Schlesinger’s discussion of RRW is just silly, but then most such discussion verge on the absurd. I doubt very much that the Russians are actually modernizing their warhead stockpile at any reasonable speed, and in any case nuclear weapons don’t fight one another. Assuming any reasonably sized nuclear force, concerns about the reliability of US warheads (which are in any case overblown) disappear in a cloud of atomic dust. It’s revealing that the “reliability” advocates never really bother to construct any hypotheticals about why warhead reliability might matter; they would all sound something like this. Maintaining some research-oriented capability to build new nuclear warheads is probably necessary if you don’t envision complete nuclear abolition, but I suspect that the core capability can be kept at a pretty low level, far below what’s envisioned by most RRW advocates. That said, I would certainly trade RRW for a dramatically reduced nuclear stockpile, and a guarantee that warhead design would concentrate on long term reliability, rather than on operational and tactical versatility.

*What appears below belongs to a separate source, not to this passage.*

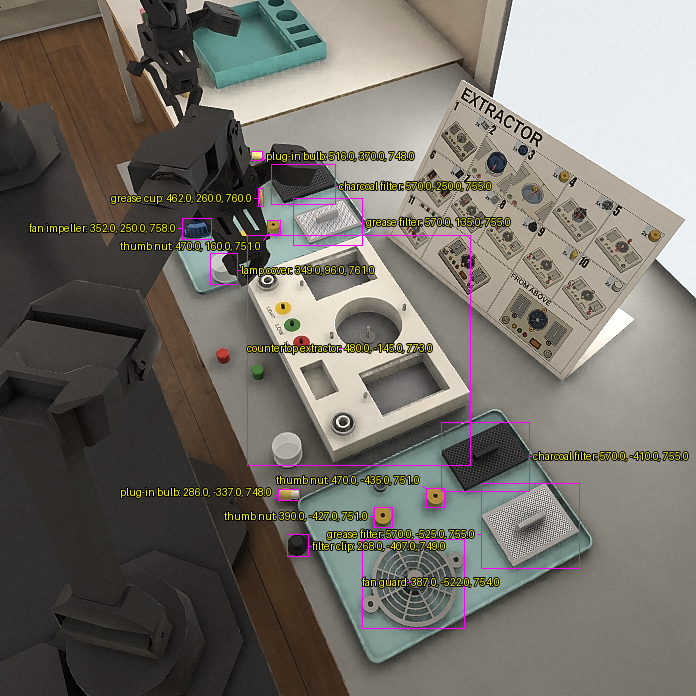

I should say that I’m broadly sympathetic with Schlesinger’s suggestion that we will never be rid of nuclear weapons. I can’t get past the problem of verification; any scheme to reduce the number of nuclear weapons to zero runs up against major incentives to deceive and defect. Were I Russia or China, I would never trust the United States to eliminate all of its nuclear weapons, and given US conventional superiority, Russia and China have even more incentive to deceive than we. I don’t see a way around this; while we have monitoring institutions that can fix the number of nuclear warheads within a particular range, I don’t see how any set of inspections could be intrusive enough to assure complete security. And while I would concede that the threat of retaliation isn’t the only, or even the most important, reason that nations have refrained from using nuclear weapons since 1945, I’m convinced that it’s part of the explanation. The best I could hope for in terms of a nuclear future is for the major powers to adopt a standard of minimal safe deterrence (the details of which can vary), and substantially reduce their nuclear stockpiles. I also think that there’s an outside possibility that the United Kingdom may give up its nuclear weapons in our lifetime, but that depends on the particular international position of the UK and on its relationship to France and the United States.

That said, there’s certainly a huge distance between a minimal safe deterrent posture and where we are now. Moreover, there’s probably some value to nuclear abolition as rhetorical aspiration; the Chinese have been calling for abolition for a long time, even as they pursue moderate increases in their own nuclear arsenal. Most importantly, the Non-Proliferation Treaty (which holds nuclear abolition as an aspiration) has been remarkably successful; it has provided the means through which nuclear proliferation can be monitored, and has at least contributed to the decision of most nuclear capable countries not to go through with weapon development.